Out in the world today, GQ gets to analyze the report of Dubai police documenting a Mossad hit job on one of the citizens of the city. The fact that there is reporting on it indicates how badly things were bungled in terms of blown covers.
Pictures of a military jet protoype surfaced from China in anticipation of a visit from the United States Secretary of Defense to try and lower tensions.
Morocco broke up what it says is an al-Qaeda linked terrorist cell of 27 people and three weapons caches. Which could be counted as positive progress. Israel, on the other hand, is investigating groups opposed to the Israeli Defense Forces as suspected terrorist-tied places, proving that the government heartily believes If You're Not With Us, You're With The Terrorists.

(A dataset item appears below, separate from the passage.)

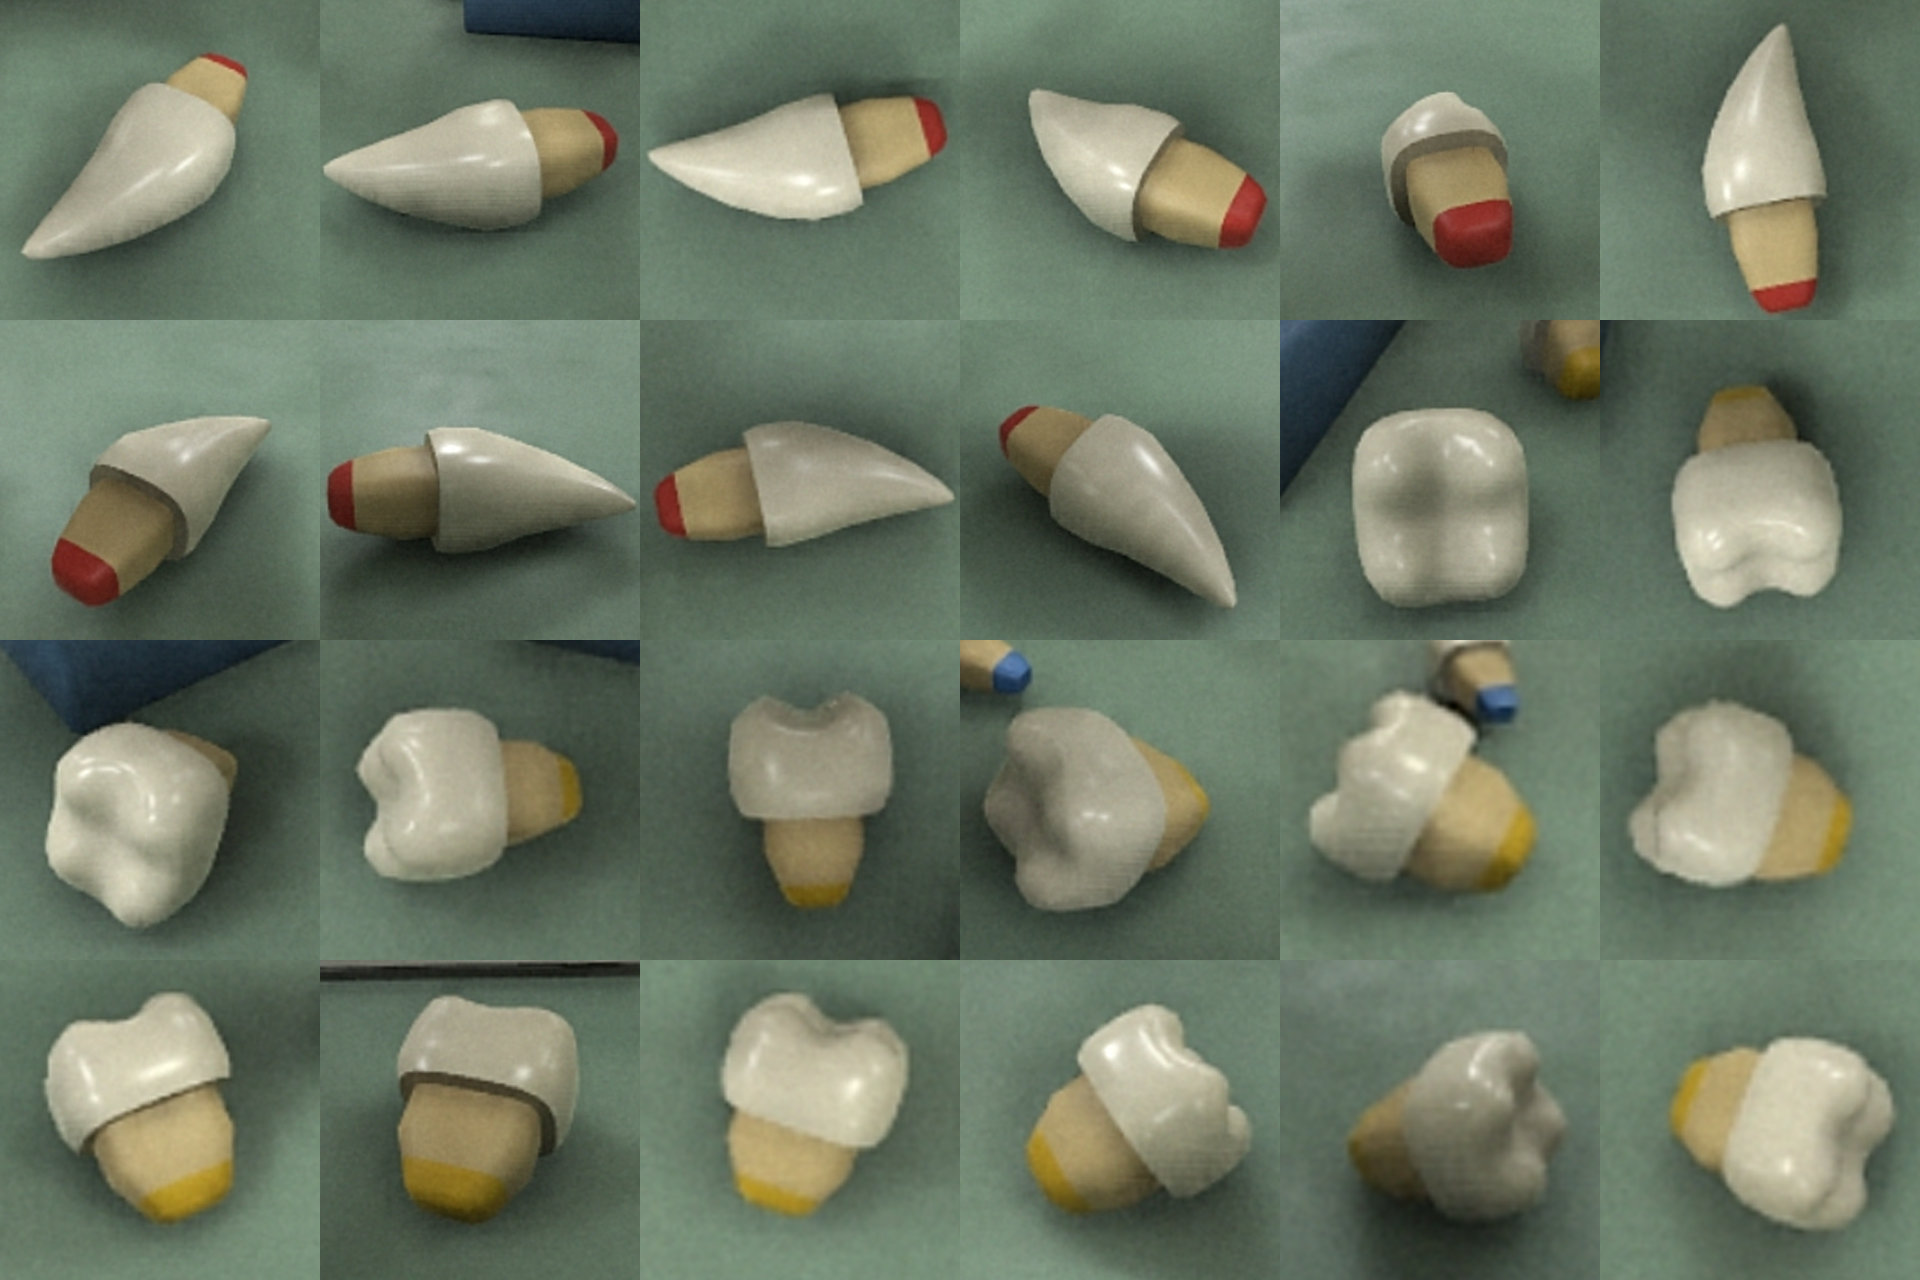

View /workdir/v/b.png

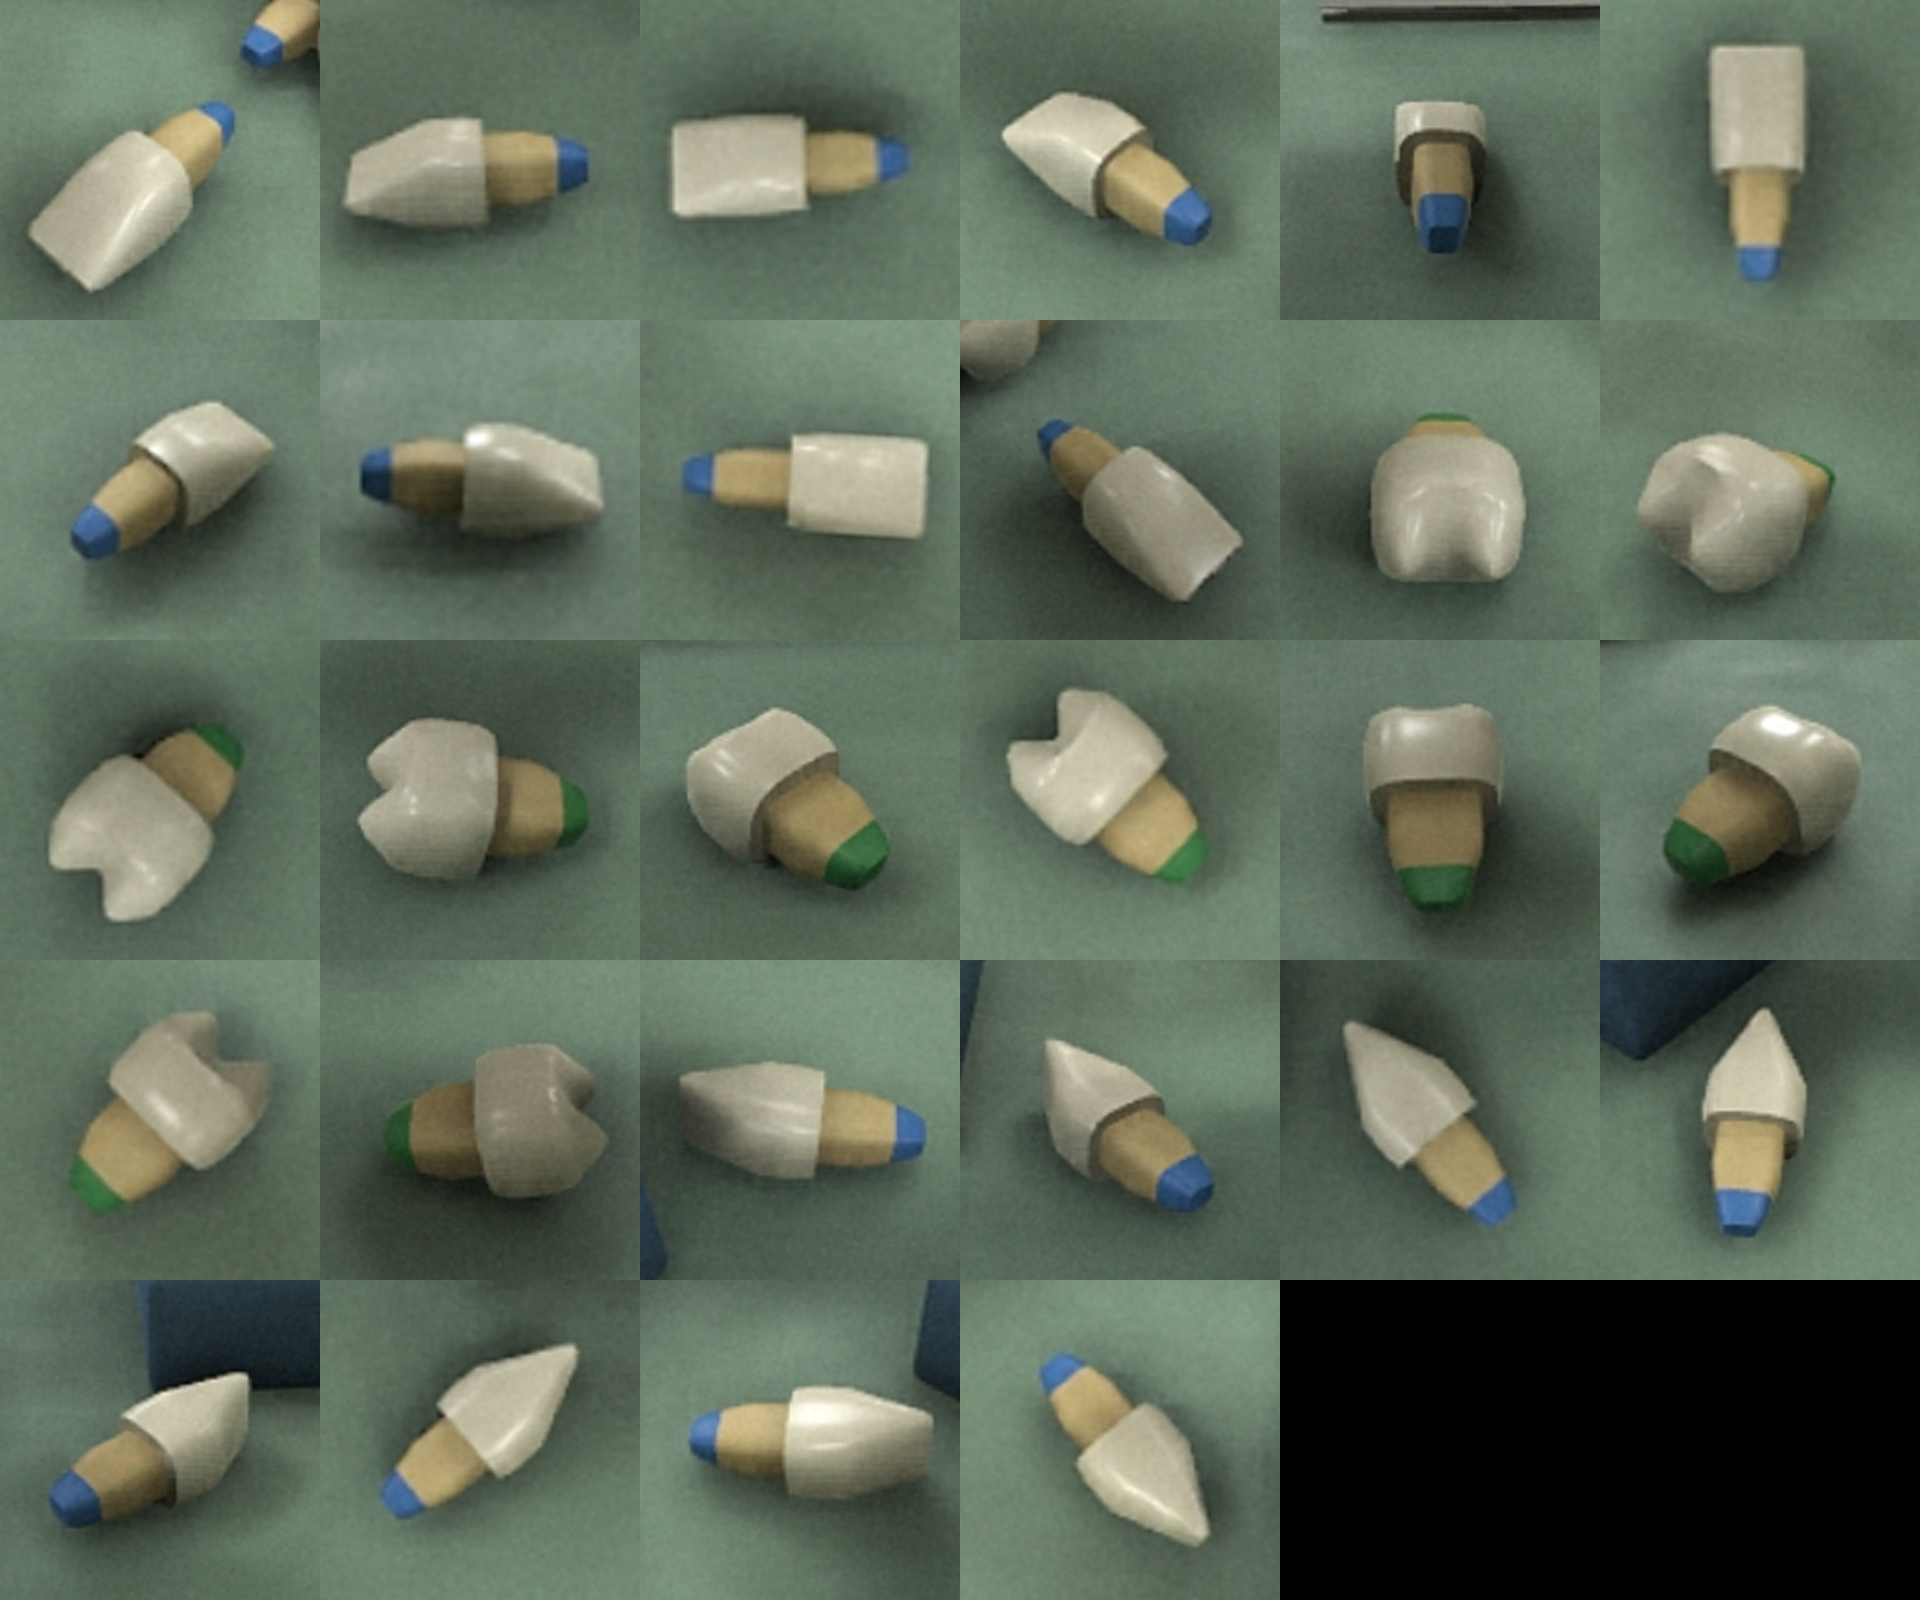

And finally, The Bishop of Rome indicated that he's concerned about the growth of child pornography, soemthing he thinks is being mainstreamed, but that priests abusing children wasn't a big deal until the 1970s, and then it was suddenly a big issue. Not exactly inspiring confidence in his leadership of the Vatican and the Catholic Church, I sez.
Domestically, all hail the new Congress, hooray.
The Chick-Fil-A company, long known as a supporter of conservative Christian causes (read their wrappers, for example), has backed a series of anti-gay marriage conferences in Pennsylvania.
Staying in the theme, a large metal crucifix planted on public land has been declared to be in violation of the First Amendment by the 9th Circuit Court of Appeals, as a religious symbol on public land, instead of a nonreligious war memorial that happens to look like a crucifix.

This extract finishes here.